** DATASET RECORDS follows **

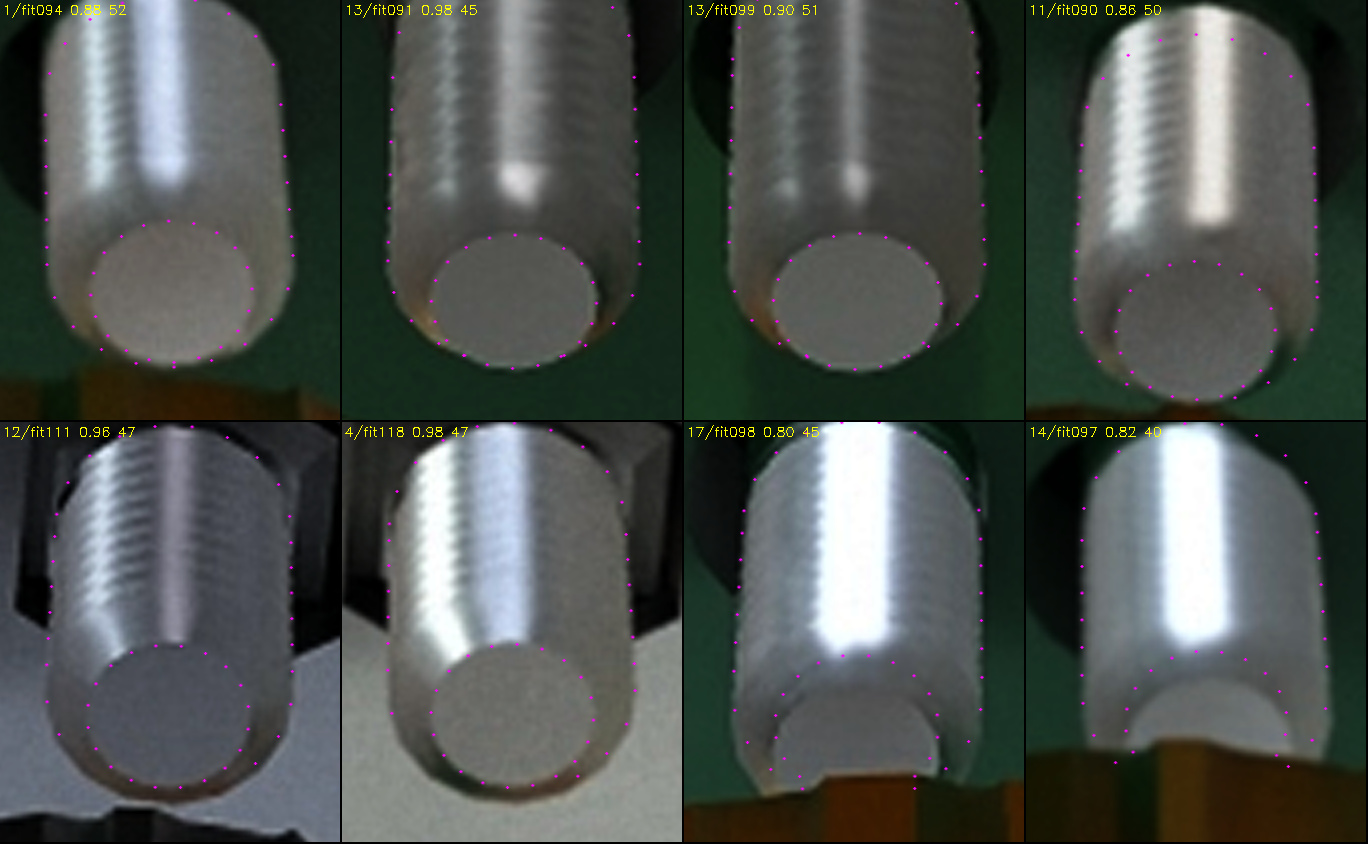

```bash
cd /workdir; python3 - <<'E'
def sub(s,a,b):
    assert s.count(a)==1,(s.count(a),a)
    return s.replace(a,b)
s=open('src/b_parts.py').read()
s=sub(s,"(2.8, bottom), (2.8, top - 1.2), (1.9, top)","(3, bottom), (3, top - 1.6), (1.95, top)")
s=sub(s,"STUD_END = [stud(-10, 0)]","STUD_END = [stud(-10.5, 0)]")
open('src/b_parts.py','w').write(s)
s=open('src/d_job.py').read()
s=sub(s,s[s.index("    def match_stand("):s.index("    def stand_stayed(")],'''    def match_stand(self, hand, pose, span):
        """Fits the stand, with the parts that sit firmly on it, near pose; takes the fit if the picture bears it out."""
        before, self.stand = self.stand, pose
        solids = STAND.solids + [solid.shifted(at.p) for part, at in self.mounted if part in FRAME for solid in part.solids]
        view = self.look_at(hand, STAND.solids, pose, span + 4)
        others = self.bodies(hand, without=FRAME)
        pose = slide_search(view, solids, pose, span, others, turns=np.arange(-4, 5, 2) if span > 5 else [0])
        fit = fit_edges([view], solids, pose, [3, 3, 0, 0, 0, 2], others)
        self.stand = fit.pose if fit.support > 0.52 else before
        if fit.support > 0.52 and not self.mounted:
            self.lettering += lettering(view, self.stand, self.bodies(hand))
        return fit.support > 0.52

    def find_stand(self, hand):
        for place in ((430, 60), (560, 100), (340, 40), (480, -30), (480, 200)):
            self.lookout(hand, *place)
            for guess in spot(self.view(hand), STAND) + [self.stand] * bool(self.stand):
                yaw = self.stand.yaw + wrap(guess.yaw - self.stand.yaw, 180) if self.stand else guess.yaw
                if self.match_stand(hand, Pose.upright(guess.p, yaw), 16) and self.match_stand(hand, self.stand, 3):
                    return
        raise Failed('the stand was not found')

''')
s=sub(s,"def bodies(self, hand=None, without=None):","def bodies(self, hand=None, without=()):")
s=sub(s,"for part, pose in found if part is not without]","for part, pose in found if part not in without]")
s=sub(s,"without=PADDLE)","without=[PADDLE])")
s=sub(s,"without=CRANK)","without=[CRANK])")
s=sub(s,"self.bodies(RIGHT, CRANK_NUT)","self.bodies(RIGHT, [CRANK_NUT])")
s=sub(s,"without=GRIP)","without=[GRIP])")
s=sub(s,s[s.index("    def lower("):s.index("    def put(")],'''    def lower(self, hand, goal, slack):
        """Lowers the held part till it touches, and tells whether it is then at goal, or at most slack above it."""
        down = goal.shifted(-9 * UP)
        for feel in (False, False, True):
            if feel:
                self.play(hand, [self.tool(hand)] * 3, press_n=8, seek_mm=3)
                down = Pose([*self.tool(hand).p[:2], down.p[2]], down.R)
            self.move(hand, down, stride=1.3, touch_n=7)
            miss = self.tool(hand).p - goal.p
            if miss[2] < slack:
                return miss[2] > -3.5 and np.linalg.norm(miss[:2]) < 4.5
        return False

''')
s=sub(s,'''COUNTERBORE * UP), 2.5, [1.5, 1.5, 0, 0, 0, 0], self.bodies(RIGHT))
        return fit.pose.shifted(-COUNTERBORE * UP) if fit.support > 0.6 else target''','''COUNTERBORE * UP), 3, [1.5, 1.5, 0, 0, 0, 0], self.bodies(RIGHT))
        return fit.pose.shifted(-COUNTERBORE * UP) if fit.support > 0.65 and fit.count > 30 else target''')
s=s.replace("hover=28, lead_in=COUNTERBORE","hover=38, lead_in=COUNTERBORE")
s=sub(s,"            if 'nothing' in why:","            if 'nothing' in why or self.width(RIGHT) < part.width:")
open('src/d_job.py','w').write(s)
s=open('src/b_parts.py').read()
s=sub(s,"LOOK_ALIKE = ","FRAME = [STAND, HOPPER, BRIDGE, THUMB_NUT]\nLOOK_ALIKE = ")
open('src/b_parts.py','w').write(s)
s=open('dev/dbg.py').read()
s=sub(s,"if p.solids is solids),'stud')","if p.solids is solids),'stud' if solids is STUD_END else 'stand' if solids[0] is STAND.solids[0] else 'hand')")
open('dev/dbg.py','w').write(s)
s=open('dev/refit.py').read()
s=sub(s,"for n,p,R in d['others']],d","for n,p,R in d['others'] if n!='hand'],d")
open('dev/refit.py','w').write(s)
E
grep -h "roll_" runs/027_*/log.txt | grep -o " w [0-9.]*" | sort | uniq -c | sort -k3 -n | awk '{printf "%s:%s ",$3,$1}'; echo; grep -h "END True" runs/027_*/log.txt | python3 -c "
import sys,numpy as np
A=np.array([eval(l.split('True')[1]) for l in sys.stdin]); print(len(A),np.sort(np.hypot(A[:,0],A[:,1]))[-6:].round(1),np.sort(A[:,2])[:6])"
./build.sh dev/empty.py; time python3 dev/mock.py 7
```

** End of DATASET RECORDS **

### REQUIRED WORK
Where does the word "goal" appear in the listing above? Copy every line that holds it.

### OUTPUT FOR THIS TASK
s=sub(s,s[s.index("    def lower("):s.index("    def put(")],'''    def lower(self, hand, goal, slack):
        """Lowers the held part till it touches, and tells whether it is then at goal, or at most slack above it."""
        down = goal.shifted(-9 * UP)
            miss = self.tool(hand).p - goal.p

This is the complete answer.